Ella blinks, and the room is empty. The residents have vanished. So has the doula. So has the baby.
Mama is older. She’s back to now.
Mama’s eyes flutter open. “Baby, why you crying?”
Ella dashes away the tears. She blubbers an apology.
“Oh, baby. It’s going to be all right.”
“I almost killed you.”
Mama puts her hand over Ella’s. “Baby, you ain’t never do no such thing.”
A few moments later, Ella calms her sobs enough to ask, “How come you never told me about… about the stillbirth?”

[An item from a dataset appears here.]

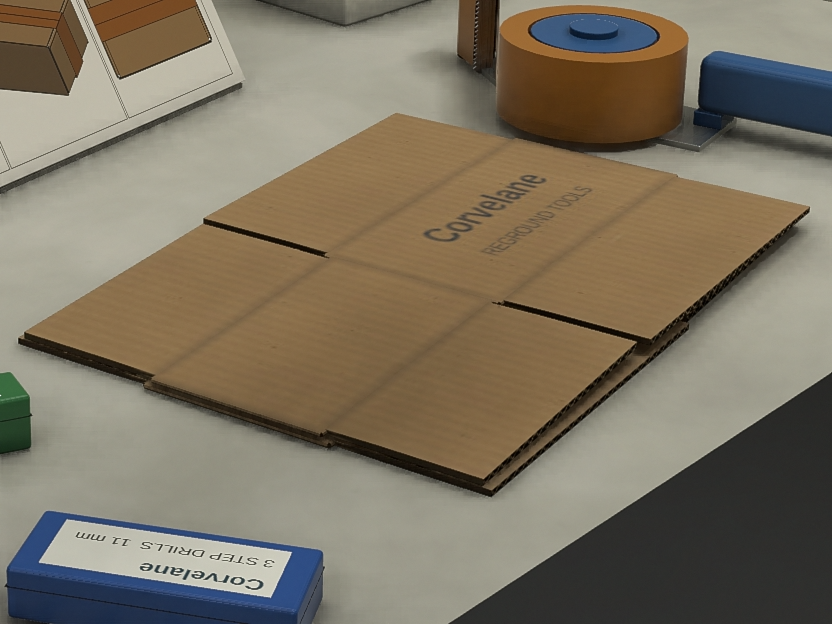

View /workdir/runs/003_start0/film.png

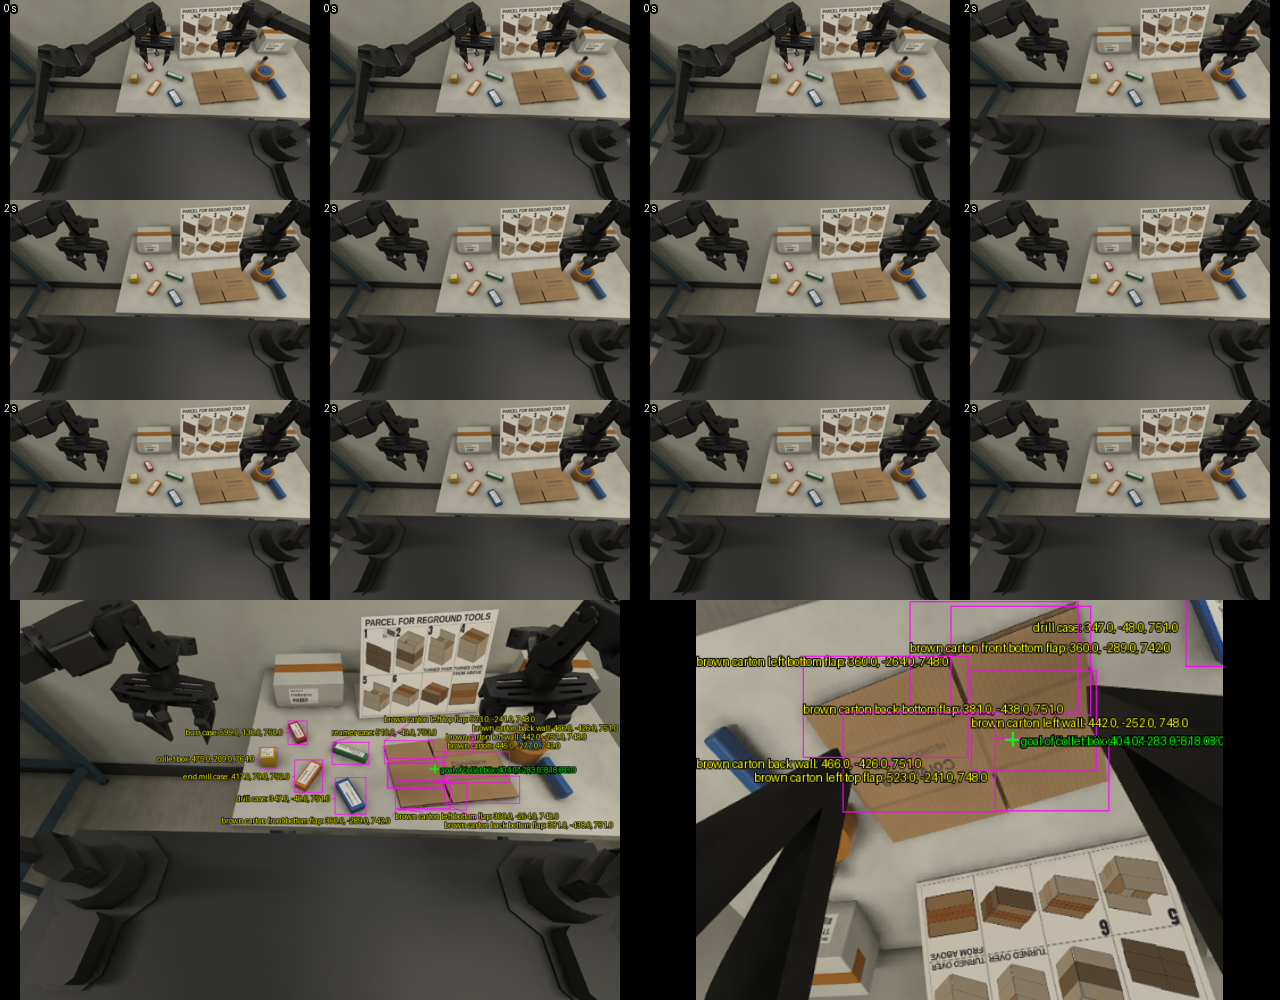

Pain glints in Mama’s eyes, but it’s gone the next instant. “That was a long time ago. And—” Headaches and light sensitivity bleed from Mama, through their intertwined hands, into Ella. She sees the argument with the boyfriend and him grabbing the knife and her screaming, “Back up! I have a baby,” and the police arriving. Feels the swollen hands and feet and face and the doctors telling her just to take some Tylenol, always more Tylenol, then the day before the baby shower when her aches had become too much and a doctor scribbling 143/86 in a chart during her appointment. And her doctor telling her to lie down then telling her that he was going on vacation and she could deliver the baby by C-section that day if she wanted, six weeks early, then the car ride a few days later on the way to her boyfriend’s and the wetness between her legs which is not water like she expects but blood. In the rush afterward, someone saying that elevated blood pressure had separated her placenta from her uterine wall, then haziness and Mama asking over and over again, “Is he all right? Is he all right?” Then the silence of the delivery room. The most deafening silence Ella has ever heard in her life.
It’s gone the next instant.
“It was so long ago,” Mama whispers. “I’d hoped to keep that from you.”
“But why, Mama?”
Mama looks to the ceiling. “You’re always so angry. I… I didn’t wanna add to your burden.”
“Just like you weren’t gonna tell me about your cancer?”
Mama flinches. Just enough for Ella to notice. “I don’t wanna fight it. I just—” Then she allows herself a moment of release, of bitterness. “These doctors ain’t gonna help me with that anyway.” Then she’s back. She pats Ella’s hand. “It’s just enough that you’re here.”
When Mama slips back into slumber, Ella slides her hand out from beneath her mother’s. It’s not until she exits the hospital, leaving behind a double to watch for any change in condition, that she realizes the gift Mama has just given her.
Mama had seen the look in Ella’s eyes when Ella had said “I almost killed you,” then she had let Ella see what she saw.
“They almost killed you.”
Mama’s only moment of bitterness. Of rage, of malice, of hurt. The only moment of truth into which she had let her daughter.
And it’s enough to set Ella free.
They don’t tell me why I finally got out of solitary, but I’m pretty sure it’s because there’s not enough space in the jail, and I gotta make room for another guy.